16. a kind of head of a bed diagnostic test method (POCT) based on homogeneous immune detection includes：The anti-SAM of Europium chelate label, Anti- SAH, anti-HCy and anti crp antibody are reacted with corresponding antigen SAM, SAH, HCy and CRP, then by with light pulse excitation europium Chelate, the intensity and/or half-life period for measuring the fluorescence signal after the predetermined time calculate the content of analysans in sample.
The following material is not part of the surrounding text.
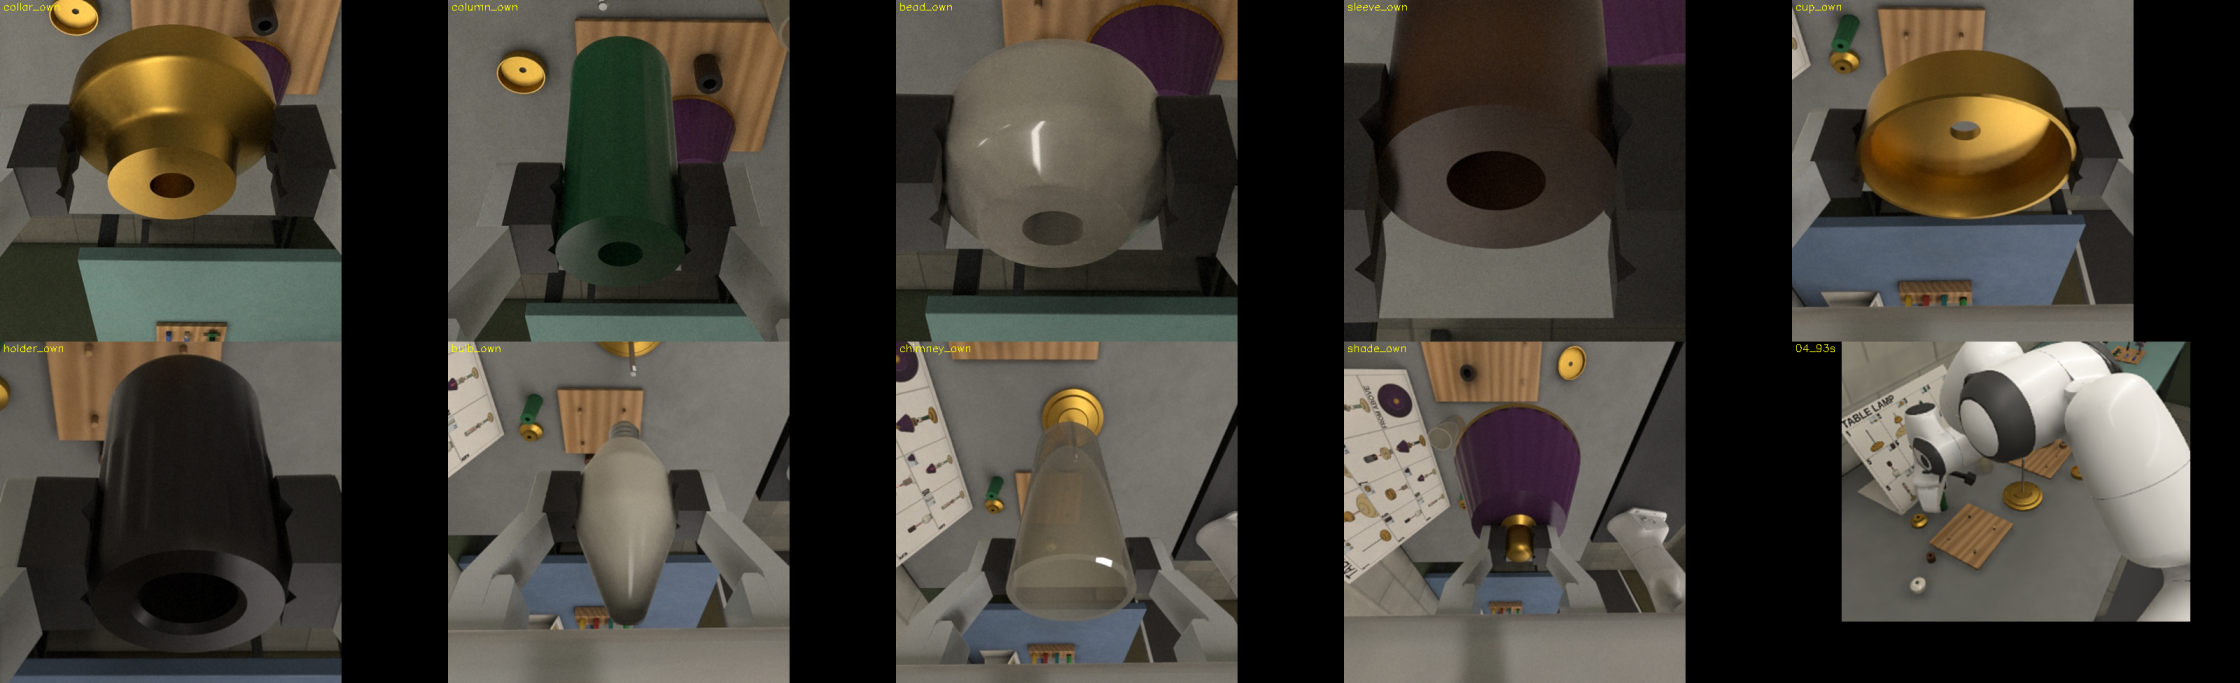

17. a kind of method judgement based on described in claim 9 is to used at least one illness patient related with diet The method of dietary program validity, includes the following steps：

(a) multiple patients, each patient is selected to there is at least one and relevant illness of diet.

(b) it is used for the related illness of each diet, measures patient body performance figure (BMI) and at least one other amount The index of change, selected from the index that methylates, SAM and SAH are horizontal, to each patient, in non-administration (base period), measure Above-mentioned at least one index.

(c) each patient is monitored during the benchmark to determine baseline quality of life.

(d) patient is grouped at random, is divided into first group and second group.

(e) dietary program is applied to the patient in described first group during intervention.

(f) each of the described second group patient is kept into known beneficial control diet, i.e., to institute in intervention period Stating the related illness of at least one diet has the diet of specific good action.

(g) after intervention period, each patient's condition of each patient and at least one index are monitored.